С 13 по 17 ноября в Кремле пройдет юбилейное турне всемирно известного мюзикла «Нотр-Дам де Пари». Чтобы отметить 15-летие спектакля, Москву впервые посетил праправнук писателя Пьер Гюго. О тайнах семьи Гюго потомок Виктора рассказал корреспонденту «Известий» Виктории Ивановой.
— Почему вы решили приехать в Москву вместе с мюзиклом?
— Эта идея возникла еще в сентябре, когда русская делегация вместе с организатором гастролей побывала у меня дома, во Франции. Они предложили мне приехать посмотреть спектакль здесь, и в итоге всё сложилось. Я раньше никогда не был в России, хотя и страшно хотел: особенно мечтал побывать в Санкт-Петербурге, посмотреть Эрмитаж. Моя бабушка была русской и носила фамилию Шереметьева. Она уехала во Францию в 1915 году. У меня же долгое время не было возможности посетить Россию, я привык предпринимать поездки с какой-либо конкретной целью. Теперь же она появилась: посмотреть мюизкл, Москву и показать Россию жене.
— Вам так нравится мюзикл?
— Да. Хотя французскую версию я видел всего четыре раза, с Гару и Фиори. Однако еще 15 лет назад в Париже я встретил автора либретто Люка Пламондона, где-то за месяц до премьеры. Мы с Люком прошли весь текст от начала до конца. Он хотел проверить, нет ли в либретто неточностей. Я нашел буквально несколько слов, всё остальное было правильно.
— Вы следите за всем, что связано с именем вашего предка?
— Да, так или иначе. Сейчас я самый старый из всей семьи Гюго, и поэтому у меня, помимо всех других обязательств, есть моральные права. В отличие от оплачиваемых авторских прав, которые по французским законам истекают спустя 70 лет, моральные права не имеют срока действия. Они передаются по наследству и остаются за семьей навсегда. Если говорить точнее, то моральные права — это ответственность за все сочинения, которые когда-либо были созданы великим предком. И ответственность эту разделяет вся семья. Это касается не только писателей, но и композиторов, и хореографов.

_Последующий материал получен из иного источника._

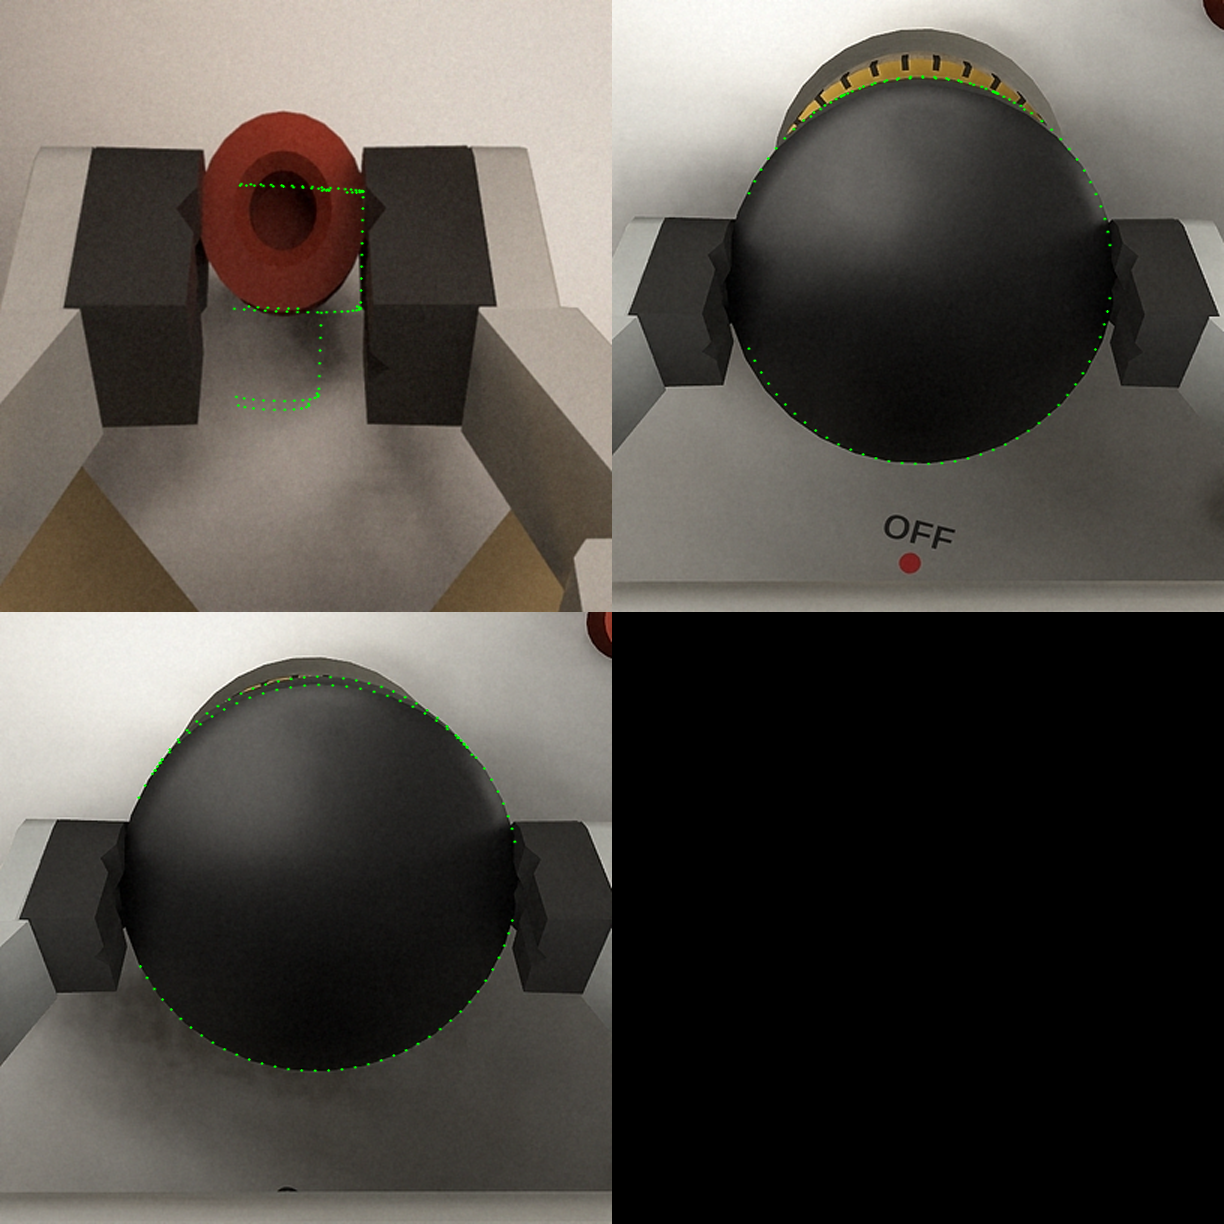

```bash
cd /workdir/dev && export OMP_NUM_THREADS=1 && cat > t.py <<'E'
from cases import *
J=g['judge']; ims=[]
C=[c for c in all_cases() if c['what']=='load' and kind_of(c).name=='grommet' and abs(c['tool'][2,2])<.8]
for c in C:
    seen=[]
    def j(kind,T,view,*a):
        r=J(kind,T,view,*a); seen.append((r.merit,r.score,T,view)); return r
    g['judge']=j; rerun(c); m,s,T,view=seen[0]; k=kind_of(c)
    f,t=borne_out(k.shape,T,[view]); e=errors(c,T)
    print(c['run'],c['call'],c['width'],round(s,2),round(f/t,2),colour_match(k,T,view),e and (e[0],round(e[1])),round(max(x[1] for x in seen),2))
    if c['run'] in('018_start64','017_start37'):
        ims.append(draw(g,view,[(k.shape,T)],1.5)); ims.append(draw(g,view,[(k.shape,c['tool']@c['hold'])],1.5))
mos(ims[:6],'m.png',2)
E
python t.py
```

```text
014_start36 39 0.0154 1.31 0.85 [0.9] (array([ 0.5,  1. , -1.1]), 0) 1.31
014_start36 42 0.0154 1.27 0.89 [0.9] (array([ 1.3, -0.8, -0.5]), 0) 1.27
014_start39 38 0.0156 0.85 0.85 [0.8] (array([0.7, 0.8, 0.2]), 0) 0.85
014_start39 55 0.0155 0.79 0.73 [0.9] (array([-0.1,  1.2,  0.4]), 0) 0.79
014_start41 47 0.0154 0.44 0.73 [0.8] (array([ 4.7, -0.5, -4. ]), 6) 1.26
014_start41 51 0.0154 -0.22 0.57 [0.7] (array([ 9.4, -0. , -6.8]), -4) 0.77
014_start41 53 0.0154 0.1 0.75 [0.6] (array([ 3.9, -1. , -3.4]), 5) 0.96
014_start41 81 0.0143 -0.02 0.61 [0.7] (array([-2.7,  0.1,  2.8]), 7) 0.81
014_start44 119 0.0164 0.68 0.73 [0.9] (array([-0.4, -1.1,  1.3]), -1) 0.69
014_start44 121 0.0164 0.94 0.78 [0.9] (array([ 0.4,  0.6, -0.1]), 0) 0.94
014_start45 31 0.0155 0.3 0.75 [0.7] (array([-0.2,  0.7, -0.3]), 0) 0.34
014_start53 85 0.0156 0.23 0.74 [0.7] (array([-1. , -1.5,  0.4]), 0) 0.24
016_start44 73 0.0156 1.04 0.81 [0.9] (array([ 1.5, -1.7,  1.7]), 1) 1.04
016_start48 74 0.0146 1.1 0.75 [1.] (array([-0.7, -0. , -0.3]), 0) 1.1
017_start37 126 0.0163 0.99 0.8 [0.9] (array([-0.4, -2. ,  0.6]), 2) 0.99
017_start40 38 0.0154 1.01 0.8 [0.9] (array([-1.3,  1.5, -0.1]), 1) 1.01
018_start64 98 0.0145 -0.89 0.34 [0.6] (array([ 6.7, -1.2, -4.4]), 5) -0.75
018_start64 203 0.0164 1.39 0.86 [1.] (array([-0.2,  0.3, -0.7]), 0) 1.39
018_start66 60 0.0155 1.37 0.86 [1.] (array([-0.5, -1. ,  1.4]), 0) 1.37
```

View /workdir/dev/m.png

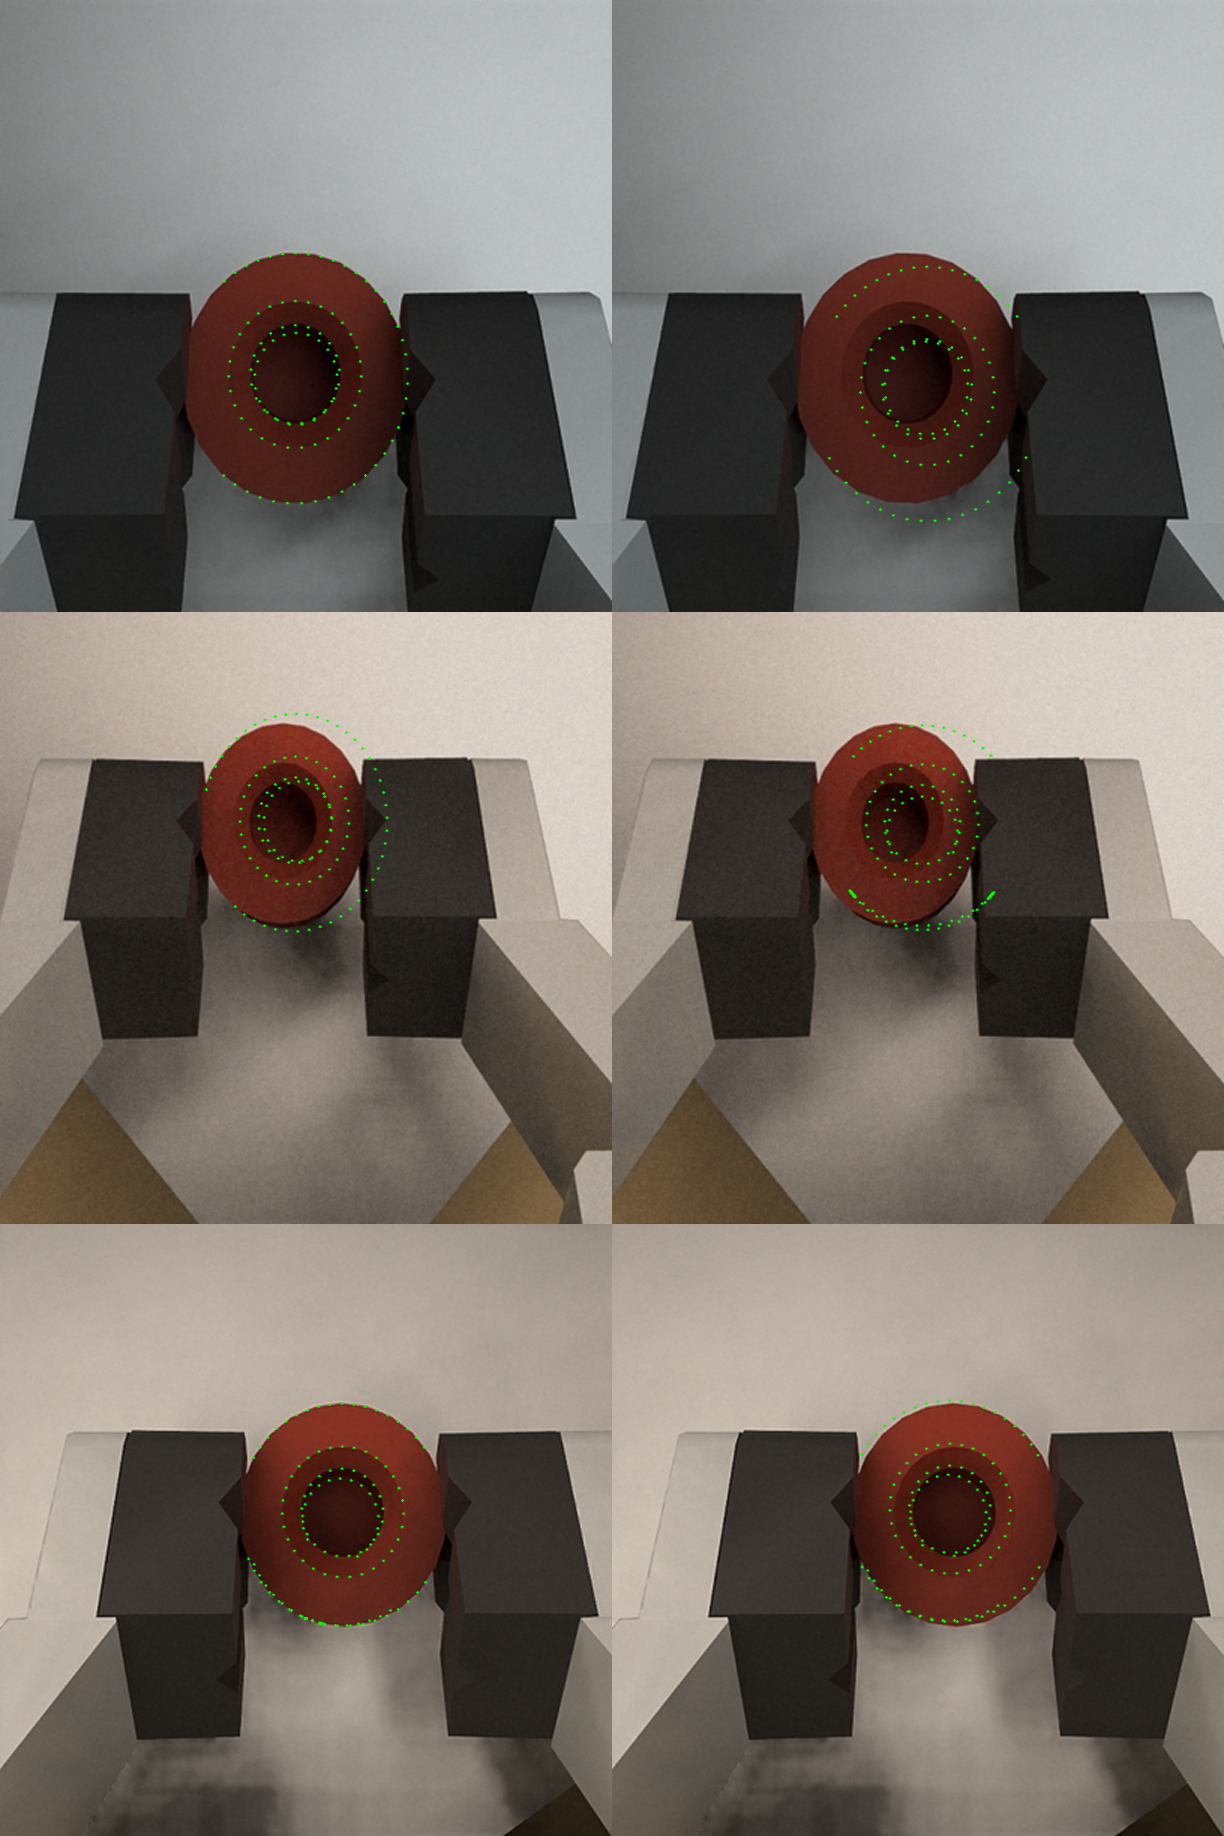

— Однажды вы даже обращались в суд?
— Да, в 2002 году по поводу одного парижского издателя. Он решил написать и издать продолжение «Отверженных». Это был очень серьезный процесс длиной в семь лет. Но, увы, я проиграл. Суд проходил в несколько этапов, против меня выступили очень серьезные адвокаты, мой же, к сожалению, не был так силен. Более того, тогда практически никто не понимал разницы между авторским и моральным правом. И, кажется, даже сам суд не понимал. Увы, но это так.
— Подобные случаи во Франции частое явление?
— Был еще один случай с другим писателем — адаптация его сочинения была очень неудачной. Я же, когда затевал это судебное разбирательство, хотел создать прецедент, который послужил бы памяти не только моего предка, но и других деятелей искусства. Чтобы их родственники поняли, что могут бороться за свои права.
— Вы похожи на прапрадеда?
— Без очков и с бородой — немного. Хотя есть люди, которые считают, что я похож на молодого Виктора Гюго. Это странно, ведь я уже немолод (смеется). Внутренне — думаю, нет. Я очень уважаю моего предка и люблю. Но огромного чувства самодисциплины, свойственного Виктору Гюго, у меня нет. Хотя мы знаем, что Виктор Гюго очень любил поесть, я тоже люблю. Правда, он мог даже съесть омара вместе с панцирем, целиком, представляете? Я так не могу.
— По профессии вы — ювелир...
— Но написал пять романов. Последний вышел буквально неделю назад, это история о любви. А предпоследний — рассказывает историю семьи Гюго. Это не биография Виктора, их очень много, но роман о всей нашей семье. От Виктора Гюго до меня и моего сына. Мне бы хотелось, чтобы эта книга была переведена и опубликована в России.
— Какая она — семья Гюго?
— Я не сказал бы, что вижу какие-то особенные отличия от других семей. Разве что в нашей семье было множество талантов, уже после Виктора. Немало художников, писателей. К тому же все мои дети очень красивы. Старшей дочери 43, она сценарист, старший сын — шеф-повар в Нью-Йорке, еще одна дочь занимается модой в Париже, и еще один сын — галерист.
— Знаменитая фамилия мешает или помогает вам?
— И то и другое. Она помогает мне открывать все двери, но мешает делать всё, что бы мне хотелось. К тому же, я всегда должен думать о том, что делаю, ведь всё моментально становится известно.